What percentage of your business do you envisage will be done online compared to in-store over the next few years?
There is no getting away from it. Many shoppers still like to see and feel a product before they buy. My business head tells me that the future will see more business done online than walking through the shop door, so I would say 65 per cent internet and 35 per cent walk-in. The reasons for this are shortage of time for parents, inadequate parking and the general demise of the high street. As the price of rent continues to increase, why wouldn’t we grow our internet businesses and leave the high street behind? Personally, I enjoy talking to my customers and get a large number ringing or emailing me for advice on sizes and so on. I encourage them to look at my website, order via the site and have the item delivered to their home or the store. They appreciate the service; service is everything.

How important is your transactional website during the peak Back To School selling period?
It is the busiest time for any school uniform supplier, and my website increases the number of satisfied customers. I like my customers to be delighted with the service they’ve received, whether it’s via the internet or in-store. I can also take orders and payments over the phone. I find this option is popular with some of the local parents. Back To School is a pretty scary time for parents, children and retailers. The more you have to offer parents by way of obtaining uniform, the better. If those ways are seamless and stress-free, they keep coming back year after year – and they tell their friends, too!

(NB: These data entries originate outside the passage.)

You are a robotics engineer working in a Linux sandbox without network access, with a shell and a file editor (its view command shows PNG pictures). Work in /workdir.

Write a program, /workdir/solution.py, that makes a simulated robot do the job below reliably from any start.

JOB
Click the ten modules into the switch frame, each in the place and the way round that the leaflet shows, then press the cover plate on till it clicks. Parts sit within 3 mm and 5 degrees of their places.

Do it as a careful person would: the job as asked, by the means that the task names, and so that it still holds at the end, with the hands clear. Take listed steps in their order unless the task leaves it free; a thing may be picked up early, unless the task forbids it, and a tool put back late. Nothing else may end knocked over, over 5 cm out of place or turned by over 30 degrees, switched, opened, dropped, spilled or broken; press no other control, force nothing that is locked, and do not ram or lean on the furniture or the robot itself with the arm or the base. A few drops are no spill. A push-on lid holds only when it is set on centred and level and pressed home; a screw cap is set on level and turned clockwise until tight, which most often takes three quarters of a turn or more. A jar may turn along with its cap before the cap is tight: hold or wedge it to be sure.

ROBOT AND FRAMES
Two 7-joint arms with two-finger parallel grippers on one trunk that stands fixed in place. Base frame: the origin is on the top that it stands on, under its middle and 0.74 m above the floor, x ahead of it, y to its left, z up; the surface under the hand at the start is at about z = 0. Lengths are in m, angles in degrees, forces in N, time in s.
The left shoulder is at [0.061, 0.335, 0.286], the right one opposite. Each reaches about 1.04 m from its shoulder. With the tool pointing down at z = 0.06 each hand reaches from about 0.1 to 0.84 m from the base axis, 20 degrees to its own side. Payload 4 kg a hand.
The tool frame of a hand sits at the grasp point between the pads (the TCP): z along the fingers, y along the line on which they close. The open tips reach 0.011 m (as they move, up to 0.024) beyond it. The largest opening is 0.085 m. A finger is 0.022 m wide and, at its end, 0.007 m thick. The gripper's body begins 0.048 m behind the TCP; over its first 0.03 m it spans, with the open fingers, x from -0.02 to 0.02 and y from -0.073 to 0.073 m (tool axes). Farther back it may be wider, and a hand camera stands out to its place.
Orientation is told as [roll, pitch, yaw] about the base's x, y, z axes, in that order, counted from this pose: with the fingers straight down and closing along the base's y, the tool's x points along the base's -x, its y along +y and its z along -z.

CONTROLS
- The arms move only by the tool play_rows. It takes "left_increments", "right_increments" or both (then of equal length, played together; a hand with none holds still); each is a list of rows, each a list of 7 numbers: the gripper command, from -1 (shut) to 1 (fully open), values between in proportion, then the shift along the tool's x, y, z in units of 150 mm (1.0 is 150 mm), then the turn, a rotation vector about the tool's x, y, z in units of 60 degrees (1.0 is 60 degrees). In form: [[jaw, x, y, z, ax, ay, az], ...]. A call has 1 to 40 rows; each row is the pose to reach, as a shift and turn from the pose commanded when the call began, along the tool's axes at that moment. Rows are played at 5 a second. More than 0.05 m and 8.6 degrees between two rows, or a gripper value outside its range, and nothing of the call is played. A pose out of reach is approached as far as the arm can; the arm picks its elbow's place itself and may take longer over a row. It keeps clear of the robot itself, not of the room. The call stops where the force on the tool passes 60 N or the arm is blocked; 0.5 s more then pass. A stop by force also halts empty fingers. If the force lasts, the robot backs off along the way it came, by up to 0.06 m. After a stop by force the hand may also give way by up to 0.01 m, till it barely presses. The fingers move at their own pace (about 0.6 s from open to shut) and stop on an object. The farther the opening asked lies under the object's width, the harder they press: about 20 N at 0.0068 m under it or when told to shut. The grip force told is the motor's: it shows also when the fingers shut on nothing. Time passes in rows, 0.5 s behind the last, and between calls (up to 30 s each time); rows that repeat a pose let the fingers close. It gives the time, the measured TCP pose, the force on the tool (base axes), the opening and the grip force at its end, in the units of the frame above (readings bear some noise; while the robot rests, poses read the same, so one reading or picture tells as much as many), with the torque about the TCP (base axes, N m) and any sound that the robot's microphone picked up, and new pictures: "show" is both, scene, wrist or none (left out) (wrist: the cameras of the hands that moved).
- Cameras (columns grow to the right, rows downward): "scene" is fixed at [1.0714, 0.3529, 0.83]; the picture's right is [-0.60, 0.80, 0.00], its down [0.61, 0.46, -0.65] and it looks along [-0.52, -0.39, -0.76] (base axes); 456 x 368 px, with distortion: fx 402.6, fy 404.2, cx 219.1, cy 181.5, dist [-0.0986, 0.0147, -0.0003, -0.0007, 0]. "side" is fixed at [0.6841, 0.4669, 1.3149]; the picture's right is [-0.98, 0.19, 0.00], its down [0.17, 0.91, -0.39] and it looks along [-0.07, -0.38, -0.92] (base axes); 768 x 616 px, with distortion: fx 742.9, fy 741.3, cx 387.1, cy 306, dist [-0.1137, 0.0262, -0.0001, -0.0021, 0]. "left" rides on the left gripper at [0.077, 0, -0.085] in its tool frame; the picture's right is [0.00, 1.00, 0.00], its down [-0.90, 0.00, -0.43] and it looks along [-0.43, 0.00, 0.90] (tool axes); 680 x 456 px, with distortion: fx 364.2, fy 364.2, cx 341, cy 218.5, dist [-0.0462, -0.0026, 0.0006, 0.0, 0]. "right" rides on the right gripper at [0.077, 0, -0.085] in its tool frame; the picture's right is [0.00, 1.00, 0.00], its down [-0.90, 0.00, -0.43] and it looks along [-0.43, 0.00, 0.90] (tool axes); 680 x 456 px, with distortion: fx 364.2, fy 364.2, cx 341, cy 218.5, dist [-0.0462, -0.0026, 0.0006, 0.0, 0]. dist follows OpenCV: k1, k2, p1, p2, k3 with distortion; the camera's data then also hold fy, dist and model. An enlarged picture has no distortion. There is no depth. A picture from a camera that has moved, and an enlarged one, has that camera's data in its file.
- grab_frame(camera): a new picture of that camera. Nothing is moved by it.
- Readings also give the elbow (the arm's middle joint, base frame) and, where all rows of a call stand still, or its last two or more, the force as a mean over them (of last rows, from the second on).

Do parents expect to also be able to buy school uniform online as well as in-store nowadays?
Most of my walk-in customers are surprised when I tell them I have an online shop. I think it’s important for the future to keep reminding them that I do. Also, you can display an awful lot more products online than you can in a small shop, so it improves your chance of a sale. Currently, I don’t think parents or schools expect you to have an online offering, but why wouldn’t you? If you have the stock, why not show it to millions of people rather than the selected ones who visit your shop?


MOLLY BURTON
JSmiths & Sons Schoolwear, Enfield and Potters Bar
www.smithsschoolwear.co.uk

How long have you had your transactional website?  
We’ve had the new site for just over a year. Before that, we had a basic site for around five years.

What level of investment did you make?
I haven’t made any investment to the site – someone I know set it up for me.

Is the e-commerce arm of your business growing?
It’s constantly growing. In terms of driving the growth, we have a newsletter that goes out to our customers via email. We also send emails offering discounts in the summer.

What percentage of your business do you envisage will be done online, compared to in-store, over the next few years?
I’m not sure in terms of percentage, although it is increasing every year. We find that there are lots more people buying and browsing online now.

How important is your transactional website during the peak Back To School selling period?
It is very important. We usually have queues out the door during Back to School, so our online service comes in useful around this time. Our customers can reserve products online and have them delivered to the store. We have a separate queue for people collecting ordered items, so that helps a lot in the busy periods.

Do parents expect to also be able to buy school uniform online as well as in-store nowadays?
Yes, there is definitely an expectation there. The retail industry has changed since we first started the business. When we started out, the idea of having a transactional website was unheard of. In a short space of time the retail industry, and the way our customers buy our products, has changed.